Grund 5 – Ben Kingsley schlägt sie alle
Bei den Nebendarstellern hat Martin Scorsese seit jeher ein guten Händchen, so auch in Hugo Cabret. Als griesgrämiger Bahnhofsvorsteher glänzt Sacha Baron Cohen und beweist einmal mehr, dass nicht nur ein Borat in ihm steckt, sondern auch ein Schauspieler. In weiteren Rollen bekommen wir einen warmherzigen Christopher Lee, eine schüchterne Emily Mortimer und die unterschätzte Helen McCrory zu sehen. Der eigentliche Hauptdarsteller des Films ist jedoch Ben Kingsley, ein menschlicher Hort zerbrochener Träume, aber eben auch ein zwanghafter Träumer und ein bisschen Scorsese selbst. Ben Kingsley ist das Herz von Hugo Cabret und Grund genug, sich auf den Film einzulassen.
Grund 6 – Augenschmaus erster Klasse
Ein Martin Scorsese wäre kein Martin Scorsese, wenn der Film nicht auch ein audiovisuelles Vergnügen wäre.
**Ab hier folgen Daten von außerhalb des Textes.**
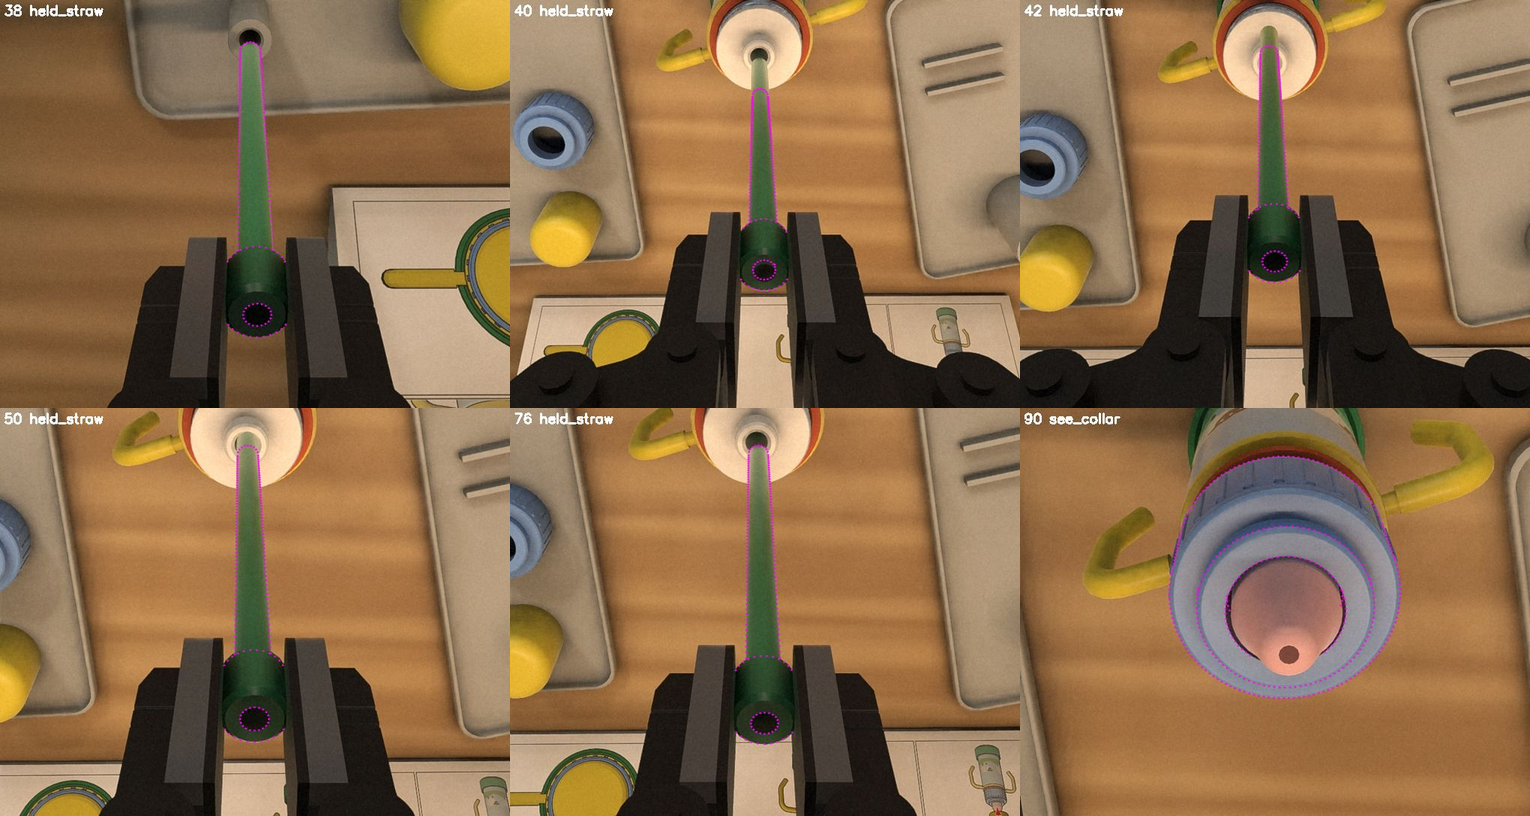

Genau das trifft natürlich auf Hugo Cabret zu, der nicht nur durch seine dreidimensionalen Plansequenzen überzeugt. Von der stark gesättigten Farbgestaltung (Das Blau! Das Rot!) über die flüssigen Szenenübergänge bis hin zum teils an Stummfilme gemahnenden Framing der Einstellungen, ist Hugo Cabret ein Festmahl für die Augen, das von einer gar nicht kitschigen Magie durchzogen ist.
Grund 7 – Fest für Cineasten
Die vorangegangenen Punkte haben es schon angedeutet. Abseits all der formalen Sehenswürdigkeiten ist Hugo Cabret die Liebeserklärung eines Filmemachers an sein Medium. Martin Scorsese hat sich mit seinen Dokumentationen immer wieder als leidenschaftlicher Cineast bewiesen und mit der World Cinema Foundation seinen Beitrag zur Bewahrung des Filmerbes geliefert. Hugo Cabret darf nun als persönlicher Liebesbrief ans Kino gelesen werden, aber auch als Beschäftigung mit dem eigenen Dasein als Filmemacher, welchem er mit den diversen obsessiven Buch-, Film- und Uhrenliebhabern in seinem neuen Film Rechnung trägt. Wie der ebenfalls in Paris angesiedelte Ratatouille aus dem Hause Pixar, ist Hugo Cabret ein Film über das Dasein des Künstlers als Schöpfer von Sinneseindrücken, als Entdecker neuer (Geschmacks-)Welten und ein ungemein schöner noch dazu.